Oct 3, 2013

October 3, 2013: Succeeding Generations, Time Does Not Wait For Maintenance, I Can't Give It Away on 7th Avenue

“You cannot protect wealth from succeeding generations” --- from The Quotations of Chairman Joe

 As the miserable record of ‘ol Two-Cows’ suggests, succeeding generations wither in the shadows of greatness.  In biology it is a general rule of thumb that succeeding generations revert to the mean.  It is not logical to expect then that the sons of accomplishment will ever rise to the level of their fathers, a principle revealed with terrifying clarity as the Boomers took the seats of their forebears.  There are exceptions to every rule, of course, the Bach family leaps immediately to mind but, alas, the exceptions prove the rule.  When I first proposed this maxim on the internet in 2000 arguing that the snot-nosed son of wealth and power would, in the end, make his father look like Marcus Aurelius, I was immediately ridiculed by one wag who raised the example of Barry Bonds.  Alas, steroids have demonstrated my point for old W was all hat an no cows. The point still stands.

What is true in politics is also true in other facets of life.  Ted Turner is a notable exception but I think we can rest secure knowing that he represents, in that family, the pinnacle of achievement.  Like the Rockefellers, Fords, and others, the offspring of Bill Gates and Ted Turner will in all likelihood not be the captains of capitalist achievement that was their father. 
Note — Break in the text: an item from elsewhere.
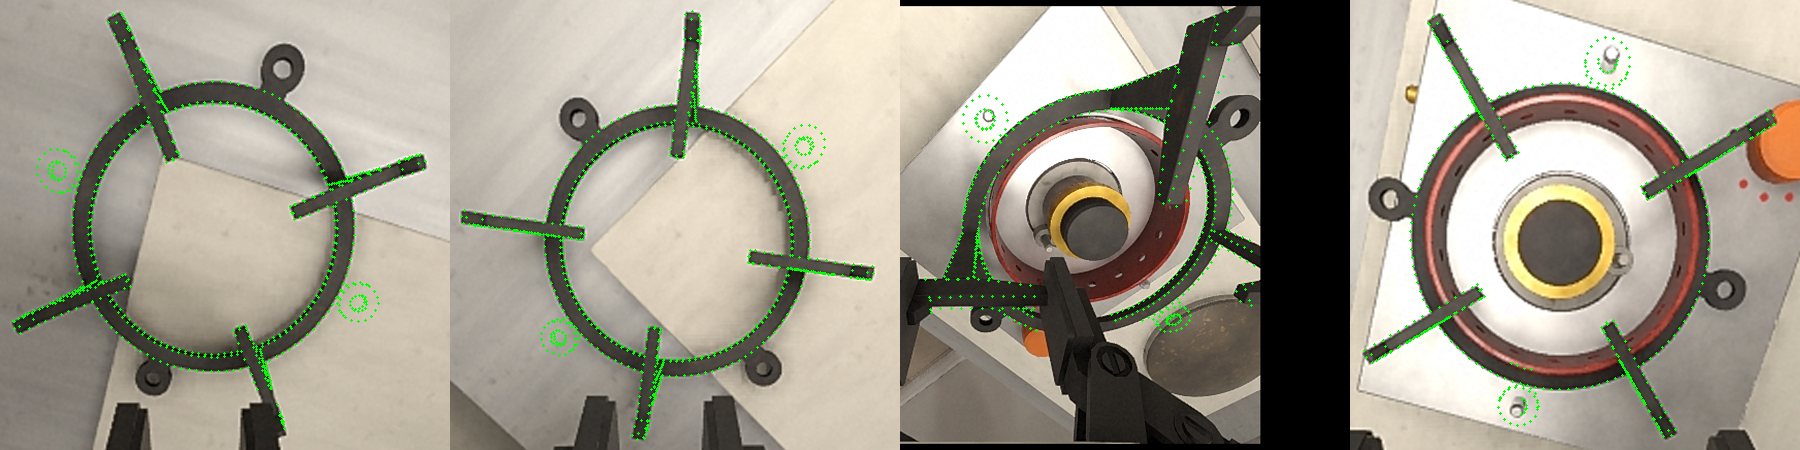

 And so it is on a much smaller scale.  I spent over a decade in Athens, Georgia working with several property management companies.  Two such companies were the results of inherited wealth, and both very dysfunctional. In a college town, a town in which the demand for rental housing is exceedingly high and every opportunity for success presents itself, both of these operations were working their dead level best to parrot William Clay Ford and become the Detroit Lions of the rental industry.

 Both companies were characterized by bed-rock conservatism.  One of the proprietors of the first obtained the company through inherited wealth, following a business model in which maintenance was shoddy and infrequent, and the work of contractors substandard.  The other Company was directly inherited.  While the maintenance standards were much higher, the ethic was nonetheless as basely conservative.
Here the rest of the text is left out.